Pero mi desdicha ha sido siempre doble, porque mi debilidad, mi espíritu contemplativo, mi indecisión, mi abulia, me impidieron siempre alcanzar ese nuevo orden, ese nuevo cosmos que es la obra de arte; y he terminado siempre por caer desde los andamios de aquella anhelada construcción que me salvaría. Y al caer, maltrecho y doblemente entristecido, he acudido en busca de los simples seres humanos.

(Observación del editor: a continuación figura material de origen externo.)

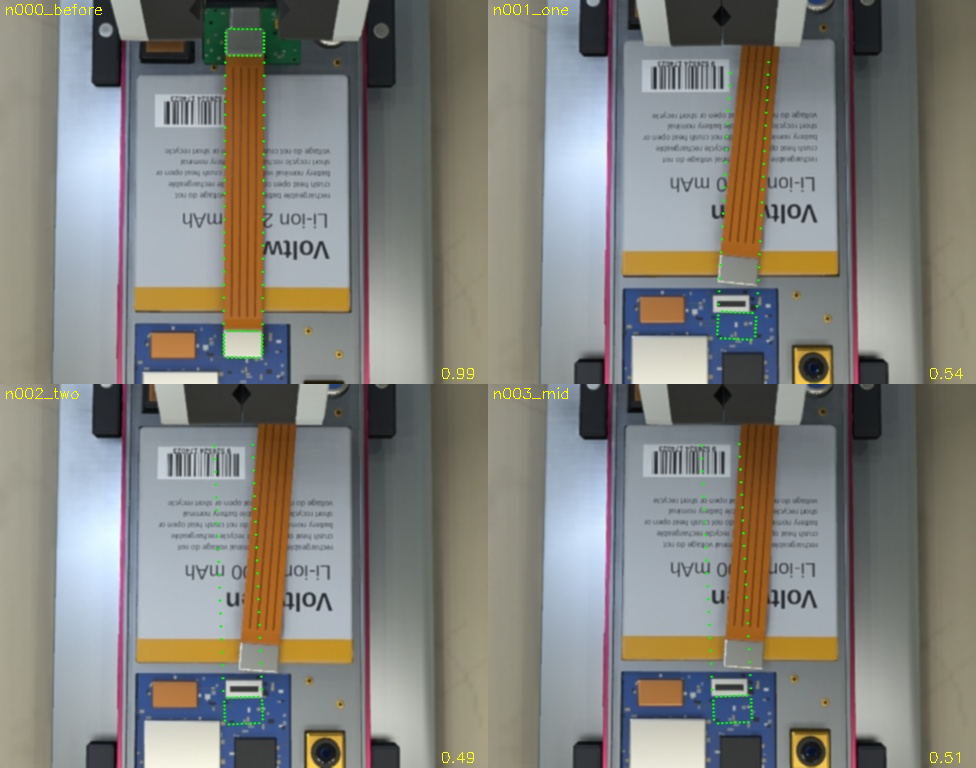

Así también en aquel momento: todo lo que construía eran torpes y fallidos intentos, y una y otra vez, a cada fracaso, como cada vez que me he sentido solo y confuso, en medio de mi soledad oía quedamente, allá en el fondo de mi espíritu, mezclado a confusos rumores de una madre fantasmal que apenas recordaba, el rumor de Ana María, la única aproximación a una madre carnal que conocí. Era como el eco de aquellas campanas de la catedral sumergida de la leyenda, que la tempestad y el viento sacuden. Y como siempre que mi vida oscurecía, aquel remoto tañido se empezaba a oír con mayor intensidad, como un llamado, como si dijera “no olvides que siempre estoy aquí, que siempre puedes acudir a mi lado”. Y de pronto, uno de aquellos días, el llamado creció hasta ser irresistible. Y entonces salté de la cama, donde pasaba largas horas de cavilación inútil, y corrí con la repentina y ansiosa idea de que debía haber acudido antes, mucho antes, para recuperar lo que quedaba de aquella infancia, de aquel río, de aquellas lejanas tardes de la estancia, de Ana María. De Ana María.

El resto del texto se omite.